Site information
- Type: Army

Location
- Coordinates: 15°43′23″N 108°20′17″E﻿ / ﻿15.723°N 108.338°E

Site history
- Built: 1967
- In use: 1967
- Battles/wars: Vietnam War

Garrison information
- Occupants: 5th Battalion, 7th Cavalry Regiment

= Landing Zone Colt =

American army base in Vietnam

Landing Zone Colt (also known as Landing Zone Ordway) was a U.S. Army base located southwest of Hoi An, Quảng Nam Province in central Vietnam.

==History==
The base was located east of the Quế Sơn Valley and approximately 8k km west of Highway 1 and approximately 9 km southwest of Landing Zone Baldy.

Colt was originally established by the U.S. Army 5th Battalion, 7th Cavalry Regiment during Operation Wallowa in early October 1967.

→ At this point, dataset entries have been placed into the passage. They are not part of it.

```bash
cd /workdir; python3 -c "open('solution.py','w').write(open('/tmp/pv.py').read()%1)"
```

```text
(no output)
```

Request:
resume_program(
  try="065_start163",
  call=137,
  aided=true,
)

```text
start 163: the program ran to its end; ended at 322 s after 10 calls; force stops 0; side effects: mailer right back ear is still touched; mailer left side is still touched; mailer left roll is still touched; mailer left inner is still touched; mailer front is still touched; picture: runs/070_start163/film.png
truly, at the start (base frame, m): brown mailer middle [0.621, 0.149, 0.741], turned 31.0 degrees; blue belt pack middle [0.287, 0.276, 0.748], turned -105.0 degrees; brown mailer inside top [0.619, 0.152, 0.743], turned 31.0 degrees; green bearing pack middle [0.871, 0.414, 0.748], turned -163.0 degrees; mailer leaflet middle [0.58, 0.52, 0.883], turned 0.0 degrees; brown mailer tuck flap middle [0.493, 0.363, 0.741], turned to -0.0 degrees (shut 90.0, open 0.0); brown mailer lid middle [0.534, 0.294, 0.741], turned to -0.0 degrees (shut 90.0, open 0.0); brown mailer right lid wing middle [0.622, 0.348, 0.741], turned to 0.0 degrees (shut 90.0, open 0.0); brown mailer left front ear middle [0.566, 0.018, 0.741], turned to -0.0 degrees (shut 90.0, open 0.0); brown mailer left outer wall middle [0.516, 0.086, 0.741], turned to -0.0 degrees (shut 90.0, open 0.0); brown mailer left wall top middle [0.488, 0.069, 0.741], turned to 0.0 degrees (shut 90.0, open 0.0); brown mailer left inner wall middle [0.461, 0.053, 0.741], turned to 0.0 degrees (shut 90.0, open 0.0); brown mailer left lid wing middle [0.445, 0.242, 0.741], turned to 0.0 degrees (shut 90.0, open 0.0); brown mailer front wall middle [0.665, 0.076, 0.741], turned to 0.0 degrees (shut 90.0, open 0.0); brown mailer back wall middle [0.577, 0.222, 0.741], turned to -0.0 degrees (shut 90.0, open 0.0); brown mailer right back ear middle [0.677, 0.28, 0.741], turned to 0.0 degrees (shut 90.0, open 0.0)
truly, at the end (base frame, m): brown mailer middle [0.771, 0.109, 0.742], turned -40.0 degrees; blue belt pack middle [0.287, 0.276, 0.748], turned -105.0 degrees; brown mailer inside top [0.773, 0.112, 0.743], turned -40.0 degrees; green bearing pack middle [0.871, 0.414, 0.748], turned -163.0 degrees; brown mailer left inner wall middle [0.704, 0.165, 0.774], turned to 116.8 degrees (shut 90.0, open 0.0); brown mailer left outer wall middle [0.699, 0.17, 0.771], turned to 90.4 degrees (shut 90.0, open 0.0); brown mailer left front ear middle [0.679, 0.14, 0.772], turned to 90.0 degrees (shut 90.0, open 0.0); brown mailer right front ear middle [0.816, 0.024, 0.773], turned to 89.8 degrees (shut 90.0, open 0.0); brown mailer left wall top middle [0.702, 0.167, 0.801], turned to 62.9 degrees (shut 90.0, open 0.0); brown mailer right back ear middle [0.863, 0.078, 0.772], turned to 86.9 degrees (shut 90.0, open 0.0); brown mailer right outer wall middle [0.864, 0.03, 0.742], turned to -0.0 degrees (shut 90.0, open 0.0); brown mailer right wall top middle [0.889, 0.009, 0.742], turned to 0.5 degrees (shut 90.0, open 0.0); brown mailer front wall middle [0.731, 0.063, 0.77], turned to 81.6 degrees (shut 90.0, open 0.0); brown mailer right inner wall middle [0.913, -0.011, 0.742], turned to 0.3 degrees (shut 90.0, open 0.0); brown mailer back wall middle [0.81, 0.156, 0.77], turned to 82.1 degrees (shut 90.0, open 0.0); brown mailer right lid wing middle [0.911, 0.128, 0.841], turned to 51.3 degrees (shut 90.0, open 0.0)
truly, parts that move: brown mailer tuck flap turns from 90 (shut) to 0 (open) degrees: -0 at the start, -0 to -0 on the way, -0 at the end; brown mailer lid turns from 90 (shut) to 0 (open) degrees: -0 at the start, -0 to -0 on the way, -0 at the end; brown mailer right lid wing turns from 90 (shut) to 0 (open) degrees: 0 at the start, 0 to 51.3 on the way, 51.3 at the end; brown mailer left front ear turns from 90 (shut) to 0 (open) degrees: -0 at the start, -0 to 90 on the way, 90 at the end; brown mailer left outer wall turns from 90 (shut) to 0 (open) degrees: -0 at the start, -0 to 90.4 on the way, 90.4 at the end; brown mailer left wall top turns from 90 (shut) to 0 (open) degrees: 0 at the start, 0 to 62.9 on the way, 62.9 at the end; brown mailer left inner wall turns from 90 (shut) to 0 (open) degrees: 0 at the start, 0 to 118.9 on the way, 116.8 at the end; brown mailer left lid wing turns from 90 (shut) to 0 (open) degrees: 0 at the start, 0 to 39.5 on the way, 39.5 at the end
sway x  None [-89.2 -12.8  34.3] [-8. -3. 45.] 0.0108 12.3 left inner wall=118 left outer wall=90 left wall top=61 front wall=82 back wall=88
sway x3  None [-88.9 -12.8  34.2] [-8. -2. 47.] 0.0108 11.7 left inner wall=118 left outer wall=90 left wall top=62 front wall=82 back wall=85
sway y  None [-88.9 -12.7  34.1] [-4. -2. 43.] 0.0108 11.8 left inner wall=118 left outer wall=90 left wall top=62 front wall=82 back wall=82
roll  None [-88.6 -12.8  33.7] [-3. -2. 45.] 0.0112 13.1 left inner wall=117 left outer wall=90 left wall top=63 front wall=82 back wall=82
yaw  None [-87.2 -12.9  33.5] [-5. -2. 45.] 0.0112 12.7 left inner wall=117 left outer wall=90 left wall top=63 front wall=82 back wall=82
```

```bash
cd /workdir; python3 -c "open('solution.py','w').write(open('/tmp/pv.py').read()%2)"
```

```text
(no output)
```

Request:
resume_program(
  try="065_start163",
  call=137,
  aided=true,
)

At 04:00 on 10 October, People's Army of Vietnam (PAVN) forces from the 3rd PAVN Regiment, including some disguised in US Army uniforms, attacked Colt. The attackers penetrated the base perimeter and targeted the Battalion command post killing everyone inside with grenades and small arms fire before withdrawing. Seven U.S. soldiers were killed during the attack and 17 wounded. The following day helicopter gunships attacked a PAVN unit and a patrol found several PAVN bodies, including one with a detailed map of the base layout. It was speculated that a PAVN informer had mapped out the base while attending a civilian aid station located inside the base.

==Current use==
The area has reverted to farmland and housing.